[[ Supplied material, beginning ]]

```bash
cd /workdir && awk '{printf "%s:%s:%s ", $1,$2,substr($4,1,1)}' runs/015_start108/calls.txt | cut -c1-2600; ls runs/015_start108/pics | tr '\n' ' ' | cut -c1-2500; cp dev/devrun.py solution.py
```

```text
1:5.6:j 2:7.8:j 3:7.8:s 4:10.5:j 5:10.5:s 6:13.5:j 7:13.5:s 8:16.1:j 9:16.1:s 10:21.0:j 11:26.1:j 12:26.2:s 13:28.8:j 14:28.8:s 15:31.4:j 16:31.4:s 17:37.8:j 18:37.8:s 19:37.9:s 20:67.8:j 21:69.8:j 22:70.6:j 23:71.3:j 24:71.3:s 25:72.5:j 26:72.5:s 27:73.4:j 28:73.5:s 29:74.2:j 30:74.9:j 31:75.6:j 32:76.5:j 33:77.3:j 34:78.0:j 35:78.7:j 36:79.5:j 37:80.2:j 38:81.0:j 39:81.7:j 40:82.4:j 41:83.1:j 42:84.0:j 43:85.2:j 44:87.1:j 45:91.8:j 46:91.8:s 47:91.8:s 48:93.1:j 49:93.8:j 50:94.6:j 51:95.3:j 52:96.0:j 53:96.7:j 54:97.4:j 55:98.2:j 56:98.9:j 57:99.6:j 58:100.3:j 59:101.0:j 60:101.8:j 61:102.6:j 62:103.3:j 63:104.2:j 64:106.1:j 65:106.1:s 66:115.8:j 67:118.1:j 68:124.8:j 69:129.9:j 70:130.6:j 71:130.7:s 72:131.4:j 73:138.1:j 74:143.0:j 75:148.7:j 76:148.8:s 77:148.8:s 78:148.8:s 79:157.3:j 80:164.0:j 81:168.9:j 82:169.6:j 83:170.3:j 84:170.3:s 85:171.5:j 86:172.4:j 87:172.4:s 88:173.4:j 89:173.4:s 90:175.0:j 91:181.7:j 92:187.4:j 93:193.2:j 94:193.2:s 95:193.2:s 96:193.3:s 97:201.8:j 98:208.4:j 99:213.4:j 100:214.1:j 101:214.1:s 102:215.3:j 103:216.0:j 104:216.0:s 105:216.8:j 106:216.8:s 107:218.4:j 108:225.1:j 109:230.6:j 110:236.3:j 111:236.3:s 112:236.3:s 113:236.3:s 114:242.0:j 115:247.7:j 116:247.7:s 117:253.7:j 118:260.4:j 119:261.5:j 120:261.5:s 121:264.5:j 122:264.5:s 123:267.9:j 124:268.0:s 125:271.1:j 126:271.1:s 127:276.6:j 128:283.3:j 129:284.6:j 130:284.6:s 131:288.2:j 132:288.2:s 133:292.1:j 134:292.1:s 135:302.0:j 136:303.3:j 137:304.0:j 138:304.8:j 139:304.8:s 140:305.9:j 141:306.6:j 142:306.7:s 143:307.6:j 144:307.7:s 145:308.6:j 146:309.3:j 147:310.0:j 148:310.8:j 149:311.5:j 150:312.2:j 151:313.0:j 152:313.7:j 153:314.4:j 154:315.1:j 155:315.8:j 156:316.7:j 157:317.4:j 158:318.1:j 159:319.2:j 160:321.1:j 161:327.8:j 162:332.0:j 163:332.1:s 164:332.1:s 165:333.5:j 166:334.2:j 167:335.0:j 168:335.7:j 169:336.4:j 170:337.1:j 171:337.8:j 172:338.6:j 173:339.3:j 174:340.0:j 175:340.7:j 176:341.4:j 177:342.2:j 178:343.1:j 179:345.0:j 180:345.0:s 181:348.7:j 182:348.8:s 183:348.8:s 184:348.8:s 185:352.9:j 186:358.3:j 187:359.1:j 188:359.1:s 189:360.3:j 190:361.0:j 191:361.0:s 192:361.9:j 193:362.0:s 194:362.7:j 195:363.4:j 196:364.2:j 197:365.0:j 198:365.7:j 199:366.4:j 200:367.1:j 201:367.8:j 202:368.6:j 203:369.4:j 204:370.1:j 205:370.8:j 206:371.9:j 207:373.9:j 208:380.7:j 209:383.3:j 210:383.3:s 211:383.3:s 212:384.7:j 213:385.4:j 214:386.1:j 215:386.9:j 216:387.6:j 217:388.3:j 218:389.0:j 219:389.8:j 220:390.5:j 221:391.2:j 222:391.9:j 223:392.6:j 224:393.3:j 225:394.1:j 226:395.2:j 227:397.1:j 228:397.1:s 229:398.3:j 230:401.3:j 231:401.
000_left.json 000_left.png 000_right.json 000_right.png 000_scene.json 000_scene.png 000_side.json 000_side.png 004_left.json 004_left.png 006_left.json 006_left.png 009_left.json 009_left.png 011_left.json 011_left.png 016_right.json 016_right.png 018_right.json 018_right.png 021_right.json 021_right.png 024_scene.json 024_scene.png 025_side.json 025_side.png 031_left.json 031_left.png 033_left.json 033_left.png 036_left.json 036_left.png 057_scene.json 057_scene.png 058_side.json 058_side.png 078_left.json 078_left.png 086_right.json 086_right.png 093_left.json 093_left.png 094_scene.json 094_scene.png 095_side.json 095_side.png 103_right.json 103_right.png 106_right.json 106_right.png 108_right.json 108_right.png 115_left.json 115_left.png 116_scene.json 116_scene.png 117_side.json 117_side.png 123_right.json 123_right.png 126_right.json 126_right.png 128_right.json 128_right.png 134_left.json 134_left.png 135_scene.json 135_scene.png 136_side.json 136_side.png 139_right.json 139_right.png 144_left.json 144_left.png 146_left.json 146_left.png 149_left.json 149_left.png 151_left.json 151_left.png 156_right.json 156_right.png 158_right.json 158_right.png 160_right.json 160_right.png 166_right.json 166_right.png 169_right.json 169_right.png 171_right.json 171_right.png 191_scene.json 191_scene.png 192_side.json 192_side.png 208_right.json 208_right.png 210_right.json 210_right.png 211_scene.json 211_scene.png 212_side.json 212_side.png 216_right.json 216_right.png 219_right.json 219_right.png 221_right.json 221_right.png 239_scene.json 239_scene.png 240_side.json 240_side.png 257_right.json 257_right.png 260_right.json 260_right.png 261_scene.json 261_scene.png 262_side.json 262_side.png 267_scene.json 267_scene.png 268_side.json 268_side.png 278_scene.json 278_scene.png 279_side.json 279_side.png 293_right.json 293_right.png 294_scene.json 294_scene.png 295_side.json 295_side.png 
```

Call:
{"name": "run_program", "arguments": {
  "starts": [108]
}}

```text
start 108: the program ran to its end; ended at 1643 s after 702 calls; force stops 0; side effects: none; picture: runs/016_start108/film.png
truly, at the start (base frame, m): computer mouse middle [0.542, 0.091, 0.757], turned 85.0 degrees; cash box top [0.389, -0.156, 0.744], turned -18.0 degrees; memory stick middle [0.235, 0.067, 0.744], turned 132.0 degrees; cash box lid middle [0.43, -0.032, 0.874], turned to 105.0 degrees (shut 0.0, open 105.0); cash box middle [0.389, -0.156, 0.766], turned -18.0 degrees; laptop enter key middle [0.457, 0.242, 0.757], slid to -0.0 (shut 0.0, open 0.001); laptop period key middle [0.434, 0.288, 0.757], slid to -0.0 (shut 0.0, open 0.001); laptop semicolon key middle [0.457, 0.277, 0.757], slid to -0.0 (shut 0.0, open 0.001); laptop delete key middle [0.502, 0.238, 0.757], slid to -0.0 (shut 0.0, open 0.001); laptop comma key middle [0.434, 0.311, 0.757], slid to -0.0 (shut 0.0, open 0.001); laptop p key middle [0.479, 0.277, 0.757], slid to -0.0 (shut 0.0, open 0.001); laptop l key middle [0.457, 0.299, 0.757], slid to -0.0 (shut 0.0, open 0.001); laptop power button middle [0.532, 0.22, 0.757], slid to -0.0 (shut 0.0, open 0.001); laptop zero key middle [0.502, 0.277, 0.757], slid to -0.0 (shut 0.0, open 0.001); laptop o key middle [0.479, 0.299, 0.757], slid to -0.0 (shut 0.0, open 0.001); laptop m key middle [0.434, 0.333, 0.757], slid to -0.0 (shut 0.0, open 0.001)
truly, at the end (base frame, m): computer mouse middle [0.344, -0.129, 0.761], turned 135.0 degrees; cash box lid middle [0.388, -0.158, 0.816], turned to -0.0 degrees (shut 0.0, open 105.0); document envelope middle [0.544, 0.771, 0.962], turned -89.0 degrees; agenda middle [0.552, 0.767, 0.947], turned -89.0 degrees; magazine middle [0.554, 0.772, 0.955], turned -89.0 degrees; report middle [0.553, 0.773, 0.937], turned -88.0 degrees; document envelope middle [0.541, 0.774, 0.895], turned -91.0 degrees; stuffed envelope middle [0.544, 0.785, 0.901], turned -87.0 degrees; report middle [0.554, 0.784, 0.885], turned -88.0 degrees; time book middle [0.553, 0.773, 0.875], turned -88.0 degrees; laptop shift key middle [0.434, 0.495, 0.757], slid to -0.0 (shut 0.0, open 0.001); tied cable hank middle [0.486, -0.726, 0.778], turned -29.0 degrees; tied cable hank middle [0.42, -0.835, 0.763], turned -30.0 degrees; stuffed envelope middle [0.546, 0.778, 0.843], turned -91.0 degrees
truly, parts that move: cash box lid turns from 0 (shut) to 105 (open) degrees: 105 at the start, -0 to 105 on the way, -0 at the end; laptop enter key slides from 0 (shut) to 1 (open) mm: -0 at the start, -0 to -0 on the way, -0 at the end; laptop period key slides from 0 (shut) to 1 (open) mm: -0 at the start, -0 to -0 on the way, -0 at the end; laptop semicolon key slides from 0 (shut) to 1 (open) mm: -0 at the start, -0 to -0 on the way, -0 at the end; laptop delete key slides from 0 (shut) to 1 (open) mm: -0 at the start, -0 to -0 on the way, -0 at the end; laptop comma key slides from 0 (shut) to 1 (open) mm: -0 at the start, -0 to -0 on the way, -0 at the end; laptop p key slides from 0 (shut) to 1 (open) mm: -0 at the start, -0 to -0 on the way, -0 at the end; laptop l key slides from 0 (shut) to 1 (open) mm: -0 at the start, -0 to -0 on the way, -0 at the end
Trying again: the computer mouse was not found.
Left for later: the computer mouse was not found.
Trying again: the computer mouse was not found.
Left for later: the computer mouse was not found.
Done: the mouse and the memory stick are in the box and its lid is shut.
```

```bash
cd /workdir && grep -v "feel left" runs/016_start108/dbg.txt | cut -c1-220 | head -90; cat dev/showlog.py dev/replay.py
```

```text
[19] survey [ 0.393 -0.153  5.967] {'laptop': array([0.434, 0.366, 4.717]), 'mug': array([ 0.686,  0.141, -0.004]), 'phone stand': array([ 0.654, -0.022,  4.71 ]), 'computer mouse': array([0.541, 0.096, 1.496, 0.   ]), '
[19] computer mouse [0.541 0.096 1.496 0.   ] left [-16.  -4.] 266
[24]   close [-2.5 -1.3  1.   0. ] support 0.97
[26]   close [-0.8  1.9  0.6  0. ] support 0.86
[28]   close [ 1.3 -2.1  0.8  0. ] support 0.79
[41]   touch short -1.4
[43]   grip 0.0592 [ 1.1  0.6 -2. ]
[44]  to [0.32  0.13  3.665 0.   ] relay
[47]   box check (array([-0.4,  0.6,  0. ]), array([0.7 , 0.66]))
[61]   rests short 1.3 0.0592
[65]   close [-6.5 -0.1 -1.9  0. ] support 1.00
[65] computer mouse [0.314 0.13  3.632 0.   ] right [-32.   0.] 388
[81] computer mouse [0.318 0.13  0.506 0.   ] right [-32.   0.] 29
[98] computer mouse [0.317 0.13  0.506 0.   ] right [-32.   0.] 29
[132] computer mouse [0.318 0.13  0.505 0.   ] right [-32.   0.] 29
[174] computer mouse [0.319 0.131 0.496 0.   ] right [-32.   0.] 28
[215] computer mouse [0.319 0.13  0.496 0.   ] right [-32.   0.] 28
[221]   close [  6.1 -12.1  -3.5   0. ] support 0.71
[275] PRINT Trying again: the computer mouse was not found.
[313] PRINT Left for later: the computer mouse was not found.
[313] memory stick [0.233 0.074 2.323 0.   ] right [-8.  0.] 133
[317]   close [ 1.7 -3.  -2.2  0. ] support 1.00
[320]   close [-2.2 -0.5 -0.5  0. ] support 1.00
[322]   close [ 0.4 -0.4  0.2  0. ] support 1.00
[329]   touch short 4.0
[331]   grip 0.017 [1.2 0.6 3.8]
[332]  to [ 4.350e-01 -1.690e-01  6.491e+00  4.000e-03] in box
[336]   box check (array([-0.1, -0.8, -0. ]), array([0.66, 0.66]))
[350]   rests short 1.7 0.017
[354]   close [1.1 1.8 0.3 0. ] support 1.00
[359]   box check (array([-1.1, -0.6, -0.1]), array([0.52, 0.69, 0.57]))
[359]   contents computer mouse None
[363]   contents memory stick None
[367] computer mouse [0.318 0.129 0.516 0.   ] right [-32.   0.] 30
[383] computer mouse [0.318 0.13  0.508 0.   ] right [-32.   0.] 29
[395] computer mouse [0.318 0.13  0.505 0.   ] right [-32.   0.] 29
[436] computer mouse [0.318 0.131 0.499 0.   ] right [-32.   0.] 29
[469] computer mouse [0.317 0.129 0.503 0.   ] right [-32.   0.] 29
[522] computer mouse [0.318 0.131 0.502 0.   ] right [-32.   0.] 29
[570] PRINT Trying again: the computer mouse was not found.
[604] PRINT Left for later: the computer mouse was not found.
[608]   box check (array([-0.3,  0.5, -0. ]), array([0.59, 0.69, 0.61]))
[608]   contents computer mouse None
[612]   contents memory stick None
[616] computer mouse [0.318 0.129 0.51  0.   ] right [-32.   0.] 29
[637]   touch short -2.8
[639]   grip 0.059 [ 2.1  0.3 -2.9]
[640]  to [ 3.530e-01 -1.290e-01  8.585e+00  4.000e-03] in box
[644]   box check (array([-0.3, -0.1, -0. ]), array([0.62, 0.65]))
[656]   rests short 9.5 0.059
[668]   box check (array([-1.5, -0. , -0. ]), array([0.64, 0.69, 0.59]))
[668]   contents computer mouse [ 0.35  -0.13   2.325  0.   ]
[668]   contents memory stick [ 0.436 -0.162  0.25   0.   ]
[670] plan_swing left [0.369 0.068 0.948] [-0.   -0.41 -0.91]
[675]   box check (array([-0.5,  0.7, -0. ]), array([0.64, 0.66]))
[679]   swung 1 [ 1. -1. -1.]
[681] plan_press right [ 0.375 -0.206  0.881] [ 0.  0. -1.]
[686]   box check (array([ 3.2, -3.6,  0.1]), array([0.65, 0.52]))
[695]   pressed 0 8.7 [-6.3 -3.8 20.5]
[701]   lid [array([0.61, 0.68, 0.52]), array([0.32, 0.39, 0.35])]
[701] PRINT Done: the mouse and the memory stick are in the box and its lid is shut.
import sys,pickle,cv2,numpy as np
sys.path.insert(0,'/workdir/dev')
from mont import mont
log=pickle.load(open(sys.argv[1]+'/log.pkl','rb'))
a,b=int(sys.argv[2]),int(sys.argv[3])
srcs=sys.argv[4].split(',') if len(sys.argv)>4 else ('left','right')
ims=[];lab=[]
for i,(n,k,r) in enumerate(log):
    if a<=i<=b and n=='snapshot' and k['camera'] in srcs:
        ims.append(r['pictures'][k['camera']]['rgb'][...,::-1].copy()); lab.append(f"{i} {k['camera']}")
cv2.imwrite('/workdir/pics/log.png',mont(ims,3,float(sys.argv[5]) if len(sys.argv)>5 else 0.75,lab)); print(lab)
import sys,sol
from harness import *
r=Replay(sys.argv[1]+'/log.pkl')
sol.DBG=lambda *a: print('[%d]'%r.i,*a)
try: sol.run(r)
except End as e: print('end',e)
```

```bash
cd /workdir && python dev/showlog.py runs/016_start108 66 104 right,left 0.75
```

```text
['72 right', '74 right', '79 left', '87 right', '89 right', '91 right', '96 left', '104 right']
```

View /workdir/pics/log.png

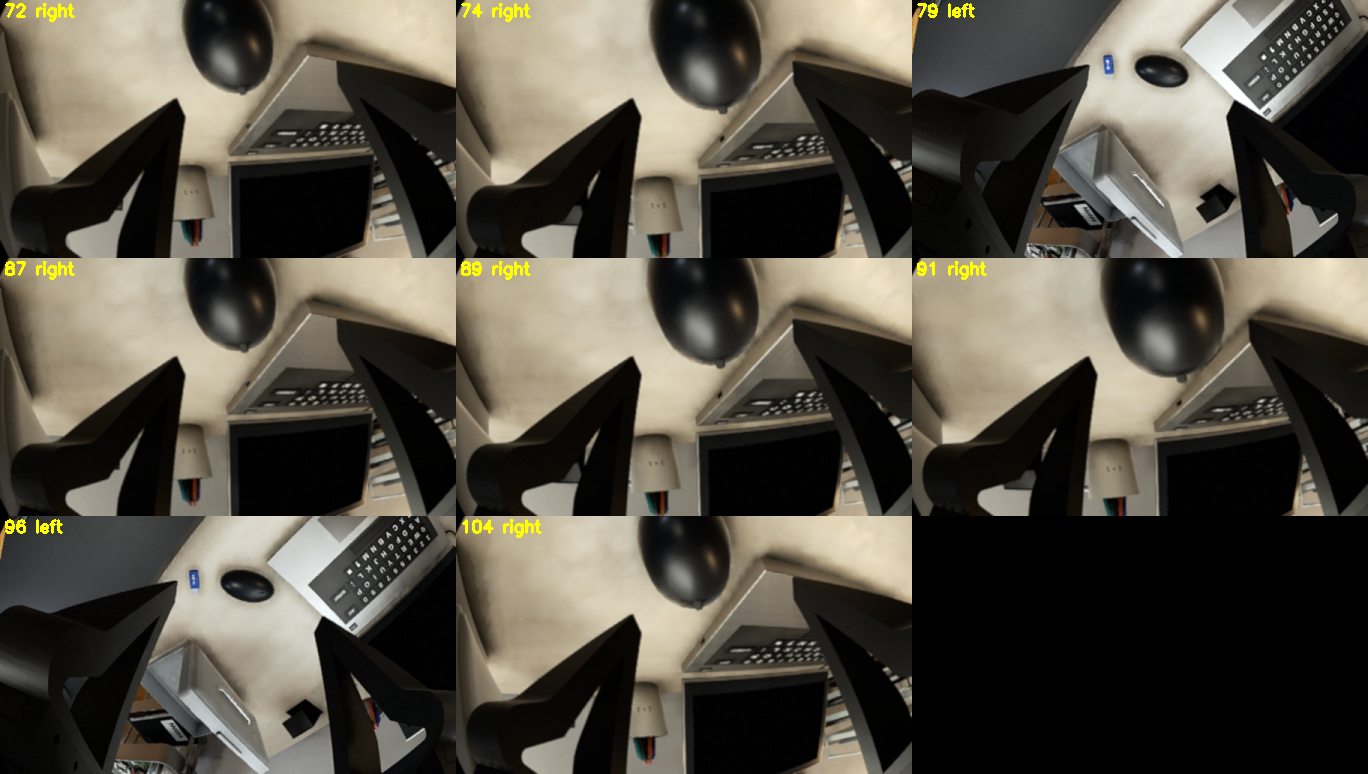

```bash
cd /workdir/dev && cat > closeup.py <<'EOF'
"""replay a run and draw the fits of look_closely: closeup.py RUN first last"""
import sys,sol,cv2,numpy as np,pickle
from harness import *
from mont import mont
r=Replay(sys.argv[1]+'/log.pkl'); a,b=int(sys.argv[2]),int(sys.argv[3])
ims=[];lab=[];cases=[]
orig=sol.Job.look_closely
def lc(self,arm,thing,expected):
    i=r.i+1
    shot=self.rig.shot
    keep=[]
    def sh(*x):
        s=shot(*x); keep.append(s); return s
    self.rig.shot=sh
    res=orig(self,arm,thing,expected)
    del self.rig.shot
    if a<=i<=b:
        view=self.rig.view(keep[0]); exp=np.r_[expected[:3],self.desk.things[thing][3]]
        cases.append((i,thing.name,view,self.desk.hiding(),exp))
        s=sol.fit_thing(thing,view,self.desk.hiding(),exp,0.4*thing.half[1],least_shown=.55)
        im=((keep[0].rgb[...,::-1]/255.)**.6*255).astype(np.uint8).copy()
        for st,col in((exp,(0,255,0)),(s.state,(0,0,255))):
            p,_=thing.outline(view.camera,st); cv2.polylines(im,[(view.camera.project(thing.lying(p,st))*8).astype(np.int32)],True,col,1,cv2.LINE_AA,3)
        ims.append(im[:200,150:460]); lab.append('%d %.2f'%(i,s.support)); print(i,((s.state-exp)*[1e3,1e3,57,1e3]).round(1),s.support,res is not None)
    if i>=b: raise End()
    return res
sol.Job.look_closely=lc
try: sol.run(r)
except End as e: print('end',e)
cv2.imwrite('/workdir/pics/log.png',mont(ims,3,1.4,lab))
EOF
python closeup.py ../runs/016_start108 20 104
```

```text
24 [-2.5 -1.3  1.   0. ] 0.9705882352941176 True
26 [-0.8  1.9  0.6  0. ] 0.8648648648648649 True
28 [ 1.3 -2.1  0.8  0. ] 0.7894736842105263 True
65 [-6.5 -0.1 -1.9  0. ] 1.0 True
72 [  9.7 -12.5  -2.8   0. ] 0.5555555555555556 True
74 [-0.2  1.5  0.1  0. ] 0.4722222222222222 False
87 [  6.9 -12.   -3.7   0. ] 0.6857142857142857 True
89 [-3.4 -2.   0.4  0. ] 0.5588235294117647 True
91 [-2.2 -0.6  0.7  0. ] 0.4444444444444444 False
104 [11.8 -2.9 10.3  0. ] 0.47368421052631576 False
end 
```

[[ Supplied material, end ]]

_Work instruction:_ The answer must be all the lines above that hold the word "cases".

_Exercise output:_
ims=[];lab=[];cases=[]
        cases.append((i,thing.name,view,self.desk.hiding(),exp))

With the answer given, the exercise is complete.